16 Nov The celebrated stock option: A Holy Grail for tech?
Madison, Wis. – The stock option is the Holy Grail for an employee in a technology company, carrying the promise of future millions. They can also be great for tech employers, who use them to attract and retain top-notch talent.
But unless you’re well versed in the vernacular of employee compensation, you might wonder exactly what a stock option is. In this column, I will offer an introduction to the stock option, as well as some of the more common alternatives to this popular benefit. Future columns will explore these forms of equity compensation in detail. This information with be useful to executives as they attempt to implement a company plan or, if you are an employee, negotiate the best deal for yourself.
So, what is a stock option? Simply, a stock option is a right to purchase stock at some point in the future. Stock options can be grouped into two general categories: (a) “qualified” or “statutory” stock options and (b) all other options, sometimes referred to as “nonstatutory” or “nonqualified” stock options (NSOs).
Of the two categories of stock options, NSOs are the classic type. NSOs come with few restrictions (although employers must be careful to abide by securities laws and the rules applying to deferred compensation). Generally, an employee who is granted an NSO will pay income tax on the difference between the option exercise price and the fair market value of the stock at the time the option is exercised.
For example, if you have an option to purchase 100 shares of stock for $10/share, but the stock is worth $100/share when you exercise it, you will owe income tax on $90/share when you exercise the option. That is, you will owe tax on $9,000. Moreover, this amount is recognized not as capital gain but as ordinary income. Thus, the NSO has two principal drawbacks: you will owe tax when you exercise the option, and it must be paid at ordinary income tax rates.
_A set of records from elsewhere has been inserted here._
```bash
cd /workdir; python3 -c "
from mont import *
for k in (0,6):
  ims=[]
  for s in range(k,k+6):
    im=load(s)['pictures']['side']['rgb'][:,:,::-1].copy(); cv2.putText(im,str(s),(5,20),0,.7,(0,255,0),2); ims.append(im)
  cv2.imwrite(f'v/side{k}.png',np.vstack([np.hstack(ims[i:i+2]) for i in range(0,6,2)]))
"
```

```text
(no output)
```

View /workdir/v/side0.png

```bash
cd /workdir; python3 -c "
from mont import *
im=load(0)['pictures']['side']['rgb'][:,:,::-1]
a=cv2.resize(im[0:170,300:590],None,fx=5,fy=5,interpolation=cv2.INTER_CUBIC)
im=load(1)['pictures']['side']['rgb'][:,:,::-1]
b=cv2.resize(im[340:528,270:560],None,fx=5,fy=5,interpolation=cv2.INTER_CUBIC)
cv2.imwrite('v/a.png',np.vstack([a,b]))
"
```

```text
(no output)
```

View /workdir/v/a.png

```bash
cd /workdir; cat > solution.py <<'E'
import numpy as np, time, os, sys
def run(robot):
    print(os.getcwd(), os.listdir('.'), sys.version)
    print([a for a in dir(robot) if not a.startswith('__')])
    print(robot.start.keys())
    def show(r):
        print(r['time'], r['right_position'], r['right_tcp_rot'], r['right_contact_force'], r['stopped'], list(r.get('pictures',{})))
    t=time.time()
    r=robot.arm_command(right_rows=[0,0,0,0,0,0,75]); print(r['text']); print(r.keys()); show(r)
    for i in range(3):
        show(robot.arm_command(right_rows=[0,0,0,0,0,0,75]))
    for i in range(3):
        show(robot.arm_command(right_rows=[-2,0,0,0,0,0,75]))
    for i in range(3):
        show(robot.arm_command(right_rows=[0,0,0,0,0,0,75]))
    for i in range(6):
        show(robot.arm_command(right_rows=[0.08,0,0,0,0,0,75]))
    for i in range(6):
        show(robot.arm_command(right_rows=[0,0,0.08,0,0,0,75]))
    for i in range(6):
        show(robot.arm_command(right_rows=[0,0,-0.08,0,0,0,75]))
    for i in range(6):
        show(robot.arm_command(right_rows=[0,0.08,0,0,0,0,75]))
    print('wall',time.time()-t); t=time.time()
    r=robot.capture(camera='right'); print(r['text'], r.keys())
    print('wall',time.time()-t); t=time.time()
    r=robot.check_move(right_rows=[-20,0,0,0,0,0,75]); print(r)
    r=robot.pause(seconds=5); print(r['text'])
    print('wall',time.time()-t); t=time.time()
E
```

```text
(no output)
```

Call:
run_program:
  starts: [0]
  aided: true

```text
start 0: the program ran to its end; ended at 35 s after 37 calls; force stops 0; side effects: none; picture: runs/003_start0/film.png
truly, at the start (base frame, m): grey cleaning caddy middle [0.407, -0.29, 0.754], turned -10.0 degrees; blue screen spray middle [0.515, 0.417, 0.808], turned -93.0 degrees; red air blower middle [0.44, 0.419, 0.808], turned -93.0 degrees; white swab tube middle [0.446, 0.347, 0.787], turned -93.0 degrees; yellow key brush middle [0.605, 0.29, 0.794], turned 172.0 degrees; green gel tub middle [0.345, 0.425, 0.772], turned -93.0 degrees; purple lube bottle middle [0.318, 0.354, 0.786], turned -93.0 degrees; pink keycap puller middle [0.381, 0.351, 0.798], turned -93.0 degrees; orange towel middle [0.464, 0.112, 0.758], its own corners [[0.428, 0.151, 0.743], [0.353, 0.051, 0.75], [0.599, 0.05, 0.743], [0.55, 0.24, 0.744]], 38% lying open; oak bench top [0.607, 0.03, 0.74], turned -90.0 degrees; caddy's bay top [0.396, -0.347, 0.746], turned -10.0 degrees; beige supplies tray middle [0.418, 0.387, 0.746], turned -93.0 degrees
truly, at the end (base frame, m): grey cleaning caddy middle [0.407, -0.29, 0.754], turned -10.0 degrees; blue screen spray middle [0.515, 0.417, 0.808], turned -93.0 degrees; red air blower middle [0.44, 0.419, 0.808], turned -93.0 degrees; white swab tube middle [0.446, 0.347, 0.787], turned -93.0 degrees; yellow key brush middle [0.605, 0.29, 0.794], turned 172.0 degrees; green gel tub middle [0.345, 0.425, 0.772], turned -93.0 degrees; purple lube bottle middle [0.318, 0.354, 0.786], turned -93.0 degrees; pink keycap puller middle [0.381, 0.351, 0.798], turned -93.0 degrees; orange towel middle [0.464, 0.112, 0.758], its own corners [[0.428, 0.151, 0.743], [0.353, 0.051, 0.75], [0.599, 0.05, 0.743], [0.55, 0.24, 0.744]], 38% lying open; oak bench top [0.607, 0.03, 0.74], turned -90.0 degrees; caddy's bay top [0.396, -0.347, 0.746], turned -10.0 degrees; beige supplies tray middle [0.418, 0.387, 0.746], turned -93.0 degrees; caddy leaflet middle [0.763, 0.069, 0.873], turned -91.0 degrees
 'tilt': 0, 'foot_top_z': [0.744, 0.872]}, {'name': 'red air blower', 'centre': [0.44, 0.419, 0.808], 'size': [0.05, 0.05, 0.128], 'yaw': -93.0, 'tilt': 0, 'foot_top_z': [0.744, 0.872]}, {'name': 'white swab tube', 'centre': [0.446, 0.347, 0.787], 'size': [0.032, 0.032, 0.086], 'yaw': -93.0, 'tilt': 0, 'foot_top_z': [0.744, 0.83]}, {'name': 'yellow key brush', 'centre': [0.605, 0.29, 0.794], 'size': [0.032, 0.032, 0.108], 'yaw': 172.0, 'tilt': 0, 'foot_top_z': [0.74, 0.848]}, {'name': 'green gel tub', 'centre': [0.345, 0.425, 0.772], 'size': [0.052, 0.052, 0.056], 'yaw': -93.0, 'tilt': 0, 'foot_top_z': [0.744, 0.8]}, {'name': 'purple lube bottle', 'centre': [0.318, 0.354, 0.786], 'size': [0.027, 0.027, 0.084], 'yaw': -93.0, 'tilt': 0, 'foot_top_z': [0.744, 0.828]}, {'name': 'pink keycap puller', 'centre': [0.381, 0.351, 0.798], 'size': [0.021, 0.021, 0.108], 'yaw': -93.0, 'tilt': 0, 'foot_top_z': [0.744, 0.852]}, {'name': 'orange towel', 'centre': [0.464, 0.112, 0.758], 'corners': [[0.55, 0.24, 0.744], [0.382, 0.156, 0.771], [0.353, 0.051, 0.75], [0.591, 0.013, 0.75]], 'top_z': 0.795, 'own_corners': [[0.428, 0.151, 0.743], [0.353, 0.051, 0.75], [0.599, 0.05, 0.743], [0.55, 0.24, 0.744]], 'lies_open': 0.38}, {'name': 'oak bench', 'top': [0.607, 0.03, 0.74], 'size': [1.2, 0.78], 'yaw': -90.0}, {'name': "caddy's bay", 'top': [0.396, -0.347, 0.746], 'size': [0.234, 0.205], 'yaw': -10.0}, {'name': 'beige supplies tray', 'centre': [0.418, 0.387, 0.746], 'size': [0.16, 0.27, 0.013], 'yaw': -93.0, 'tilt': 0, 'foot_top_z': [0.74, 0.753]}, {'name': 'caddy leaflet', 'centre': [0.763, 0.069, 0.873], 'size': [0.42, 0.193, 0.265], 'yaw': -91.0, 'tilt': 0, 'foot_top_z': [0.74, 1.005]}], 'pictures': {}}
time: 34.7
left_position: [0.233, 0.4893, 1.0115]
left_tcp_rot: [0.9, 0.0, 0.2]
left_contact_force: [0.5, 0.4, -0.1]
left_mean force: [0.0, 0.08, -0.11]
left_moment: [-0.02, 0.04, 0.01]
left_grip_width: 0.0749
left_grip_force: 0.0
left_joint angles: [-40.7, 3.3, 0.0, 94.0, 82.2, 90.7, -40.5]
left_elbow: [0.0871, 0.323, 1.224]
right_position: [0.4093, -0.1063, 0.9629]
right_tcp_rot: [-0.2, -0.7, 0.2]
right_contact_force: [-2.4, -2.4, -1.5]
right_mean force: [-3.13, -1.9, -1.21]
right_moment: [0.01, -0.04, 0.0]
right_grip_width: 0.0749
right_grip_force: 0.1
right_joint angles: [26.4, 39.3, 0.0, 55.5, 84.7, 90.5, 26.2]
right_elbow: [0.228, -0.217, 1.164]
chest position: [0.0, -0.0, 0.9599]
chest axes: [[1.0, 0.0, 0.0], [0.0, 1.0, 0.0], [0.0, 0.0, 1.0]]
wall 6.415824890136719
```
The statutory (or qualified) stock option addresses some of these concerns. It is just what it sounds like: a stock option permitted under a statute. In this case, we are talking about the Internal Revenue Code. The most common statutory stock option is the incentive stock option (ISO), which solves NSO drawbacks described above. ISOs are quite popular because, if structured correctly, the tax benefits to the employee are significant.
To use the same example as above, if you had an ISO with the same values, you would pay no tax when you exercised the option, and when you later sold the stock purchased with the ISO, you would pay long-term capital gains tax rates, not ordinary income tax rates. Of course, to get those benefits, you must satisfy a long list of statutory requirements, which I’ll cover in a future column.
Often, when companies and employees speak of stock options, they might actually be talking about other types of compensation that look and feel a lot like stock options. These plans are often considered because the company owners might not like the idea of giving up stock ownership to employees. Here are some of the stock option alternatives I’ll explore in future columns:
• Restricted Stock – Similar to the stock option, but the employee only gets the right to purchase restricted stock, usually designed to keep the employee at the company.
• Stock Appreciation Rights (SARs) – Instead of an option to purchase stock, the employee only gets a benefit based on the appreciation of the company’s stock over a period of time.
• Phantom Stock – Similar to SARs, a phantom stock plan mirrors the value of the company’s stock over time, providing a benefit to the employee if the stock appreciates.
• Straight Stock Purchases – A company can simply sell its stock to an employee, which can provide a company with more flexibility than the statutory alternatives.
• Employee Stock Ownership Plans (ESOPs) – Not often found in start-up companies, these Employee Retirement Income Security Act (ERISA) plans are designed to transfer ownership of a company to the employees in a more structured and universal way.
In the next few columns, I will look at several of these alternatives in more detail and, hopefully, provide a bit of insight into these popular plans.